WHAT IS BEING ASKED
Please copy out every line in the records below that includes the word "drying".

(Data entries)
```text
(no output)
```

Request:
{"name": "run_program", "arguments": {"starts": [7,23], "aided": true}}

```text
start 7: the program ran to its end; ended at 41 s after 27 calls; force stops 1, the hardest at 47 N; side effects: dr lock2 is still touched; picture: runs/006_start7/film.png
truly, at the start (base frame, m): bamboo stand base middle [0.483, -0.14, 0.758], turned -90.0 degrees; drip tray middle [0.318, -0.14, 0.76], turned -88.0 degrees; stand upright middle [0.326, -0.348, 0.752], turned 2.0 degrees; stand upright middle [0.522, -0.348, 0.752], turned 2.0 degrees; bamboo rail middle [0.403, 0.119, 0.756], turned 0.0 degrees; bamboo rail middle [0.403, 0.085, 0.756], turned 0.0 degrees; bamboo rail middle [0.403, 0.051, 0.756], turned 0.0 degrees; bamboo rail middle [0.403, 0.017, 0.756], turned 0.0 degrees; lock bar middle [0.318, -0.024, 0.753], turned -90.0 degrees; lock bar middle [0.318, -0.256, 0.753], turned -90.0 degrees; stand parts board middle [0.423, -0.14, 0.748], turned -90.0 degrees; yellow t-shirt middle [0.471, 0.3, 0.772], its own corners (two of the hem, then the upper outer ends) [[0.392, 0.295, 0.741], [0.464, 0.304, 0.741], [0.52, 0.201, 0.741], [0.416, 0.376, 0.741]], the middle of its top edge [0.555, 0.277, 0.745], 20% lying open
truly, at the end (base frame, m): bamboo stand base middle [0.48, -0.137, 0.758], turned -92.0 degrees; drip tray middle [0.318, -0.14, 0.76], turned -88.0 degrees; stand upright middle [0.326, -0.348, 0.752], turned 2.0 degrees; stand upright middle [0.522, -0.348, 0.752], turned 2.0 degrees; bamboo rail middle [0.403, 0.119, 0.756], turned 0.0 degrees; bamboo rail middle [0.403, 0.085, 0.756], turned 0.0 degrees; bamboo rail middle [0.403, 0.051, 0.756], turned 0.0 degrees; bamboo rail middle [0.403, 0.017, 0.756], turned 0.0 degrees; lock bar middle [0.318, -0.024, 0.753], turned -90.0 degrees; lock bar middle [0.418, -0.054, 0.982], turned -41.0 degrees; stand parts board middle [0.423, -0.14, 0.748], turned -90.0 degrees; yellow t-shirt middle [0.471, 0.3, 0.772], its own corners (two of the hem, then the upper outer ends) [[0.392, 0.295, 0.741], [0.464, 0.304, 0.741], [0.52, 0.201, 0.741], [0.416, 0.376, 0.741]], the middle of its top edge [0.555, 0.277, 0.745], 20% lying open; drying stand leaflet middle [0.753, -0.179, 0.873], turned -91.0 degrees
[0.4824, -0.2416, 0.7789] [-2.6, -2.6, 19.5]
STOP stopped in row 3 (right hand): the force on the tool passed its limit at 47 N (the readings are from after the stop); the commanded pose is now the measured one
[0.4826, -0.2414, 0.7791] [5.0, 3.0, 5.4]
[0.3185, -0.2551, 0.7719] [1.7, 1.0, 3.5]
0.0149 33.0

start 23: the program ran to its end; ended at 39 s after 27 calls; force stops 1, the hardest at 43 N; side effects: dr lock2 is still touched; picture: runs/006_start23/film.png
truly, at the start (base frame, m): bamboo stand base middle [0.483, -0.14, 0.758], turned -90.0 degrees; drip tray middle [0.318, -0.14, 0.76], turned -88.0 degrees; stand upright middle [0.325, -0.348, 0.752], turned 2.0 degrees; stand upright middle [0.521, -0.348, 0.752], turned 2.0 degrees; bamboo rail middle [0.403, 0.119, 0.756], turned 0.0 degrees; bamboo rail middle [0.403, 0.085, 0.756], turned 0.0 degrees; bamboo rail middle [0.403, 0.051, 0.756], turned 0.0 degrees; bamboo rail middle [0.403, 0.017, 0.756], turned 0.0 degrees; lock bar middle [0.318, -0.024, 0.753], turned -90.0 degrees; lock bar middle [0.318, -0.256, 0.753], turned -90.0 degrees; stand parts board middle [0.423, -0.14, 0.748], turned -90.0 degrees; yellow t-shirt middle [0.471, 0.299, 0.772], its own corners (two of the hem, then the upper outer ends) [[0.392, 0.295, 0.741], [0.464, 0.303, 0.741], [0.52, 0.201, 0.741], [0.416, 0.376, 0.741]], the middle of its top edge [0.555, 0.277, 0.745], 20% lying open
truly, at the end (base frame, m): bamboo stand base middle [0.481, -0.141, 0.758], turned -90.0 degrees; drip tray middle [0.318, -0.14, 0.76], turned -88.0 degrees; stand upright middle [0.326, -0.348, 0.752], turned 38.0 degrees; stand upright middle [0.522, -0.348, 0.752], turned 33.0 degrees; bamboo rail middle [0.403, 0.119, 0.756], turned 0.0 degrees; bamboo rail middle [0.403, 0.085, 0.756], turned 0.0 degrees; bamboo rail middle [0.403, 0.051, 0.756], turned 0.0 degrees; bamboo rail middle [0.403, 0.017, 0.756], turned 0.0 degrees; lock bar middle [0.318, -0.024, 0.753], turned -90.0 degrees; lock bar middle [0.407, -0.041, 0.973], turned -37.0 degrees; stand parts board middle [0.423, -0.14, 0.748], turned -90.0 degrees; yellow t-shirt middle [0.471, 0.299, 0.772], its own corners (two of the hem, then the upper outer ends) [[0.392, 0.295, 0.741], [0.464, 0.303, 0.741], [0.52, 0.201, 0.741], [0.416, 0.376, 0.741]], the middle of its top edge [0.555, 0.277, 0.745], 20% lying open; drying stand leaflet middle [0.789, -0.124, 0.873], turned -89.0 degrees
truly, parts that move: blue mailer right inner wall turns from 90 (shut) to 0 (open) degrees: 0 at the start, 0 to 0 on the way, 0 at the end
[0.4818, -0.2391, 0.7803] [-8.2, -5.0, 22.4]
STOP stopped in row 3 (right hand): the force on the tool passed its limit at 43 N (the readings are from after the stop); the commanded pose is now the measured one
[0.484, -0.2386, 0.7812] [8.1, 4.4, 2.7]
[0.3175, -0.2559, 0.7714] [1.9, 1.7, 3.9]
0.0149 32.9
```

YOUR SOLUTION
truly, at the end (base frame, m): bamboo stand base middle [0.48, -0.137, 0.758], turned -92.0 degrees; drip tray middle [0.318, -0.14, 0.76], turned -88.0 degrees; stand upright middle [0.326, -0.348, 0.752], turned 2.0 degrees; stand upright middle [0.522, -0.348, 0.752], turned 2.0 degrees; bamboo rail middle [0.403, 0.119, 0.756], turned 0.0 degrees; bamboo rail middle [0.403, 0.085, 0.756], turned 0.0 degrees; bamboo rail middle [0.403, 0.051, 0.756], turned 0.0 degrees; bamboo rail middle [0.403, 0.017, 0.756], turned 0.0 degrees; lock bar middle [0.318, -0.024, 0.753], turned -90.0 degrees; lock bar middle [0.418, -0.054, 0.982], turned -41.0 degrees; stand parts board middle [0.423, -0.14, 0.748], turned -90.0 degrees; yellow t-shirt middle [0.471, 0.3, 0.772], its own corners (two of the hem, then the upper outer ends) [[0.392, 0.295, 0.741], [0.464, 0.304, 0.741], [0.52, 0.201, 0.741], [0.416, 0.376, 0.741]], the middle of its top edge [0.555, 0.277, 0.745], 20% lying open; drying stand leaflet middle [0.753, -0.179, 0.873], turned -91.0 degrees
truly, at the end (base frame, m): bamboo stand base middle [0.481, -0.141, 0.758], turned -90.0 degrees; drip tray middle [0.318, -0.14, 0.76], turned -88.0 degrees; stand upright middle [0.326, -0.348, 0.752], turned 38.0 degrees; stand upright middle [0.522, -0.348, 0.752], turned 33.0 degrees; bamboo rail middle [0.403, 0.119, 0.756], turned 0.0 degrees; bamboo rail middle [0.403, 0.085, 0.756], turned 0.0 degrees; bamboo rail middle [0.403, 0.051, 0.756], turned 0.0 degrees; bamboo rail middle [0.403, 0.017, 0.756], turned 0.0 degrees; lock bar middle [0.318, -0.024, 0.753], turned -90.0 degrees; lock bar middle [0.407, -0.041, 0.973], turned -37.0 degrees; stand parts board middle [0.423, -0.14, 0.748], turned -90.0 degrees; yellow t-shirt middle [0.471, 0.299, 0.772], its own corners (two of the hem, then the upper outer ends) [[0.392, 0.295, 0.741], [0.464, 0.303, 0.741], [0.52, 0.201, 0.741], [0.416, 0.376, 0.741]], the middle of its top edge [0.555, 0.277, 0.745], 20% lying open; drying stand leaflet middle [0.789, -0.124, 0.873], turned -89.0 degrees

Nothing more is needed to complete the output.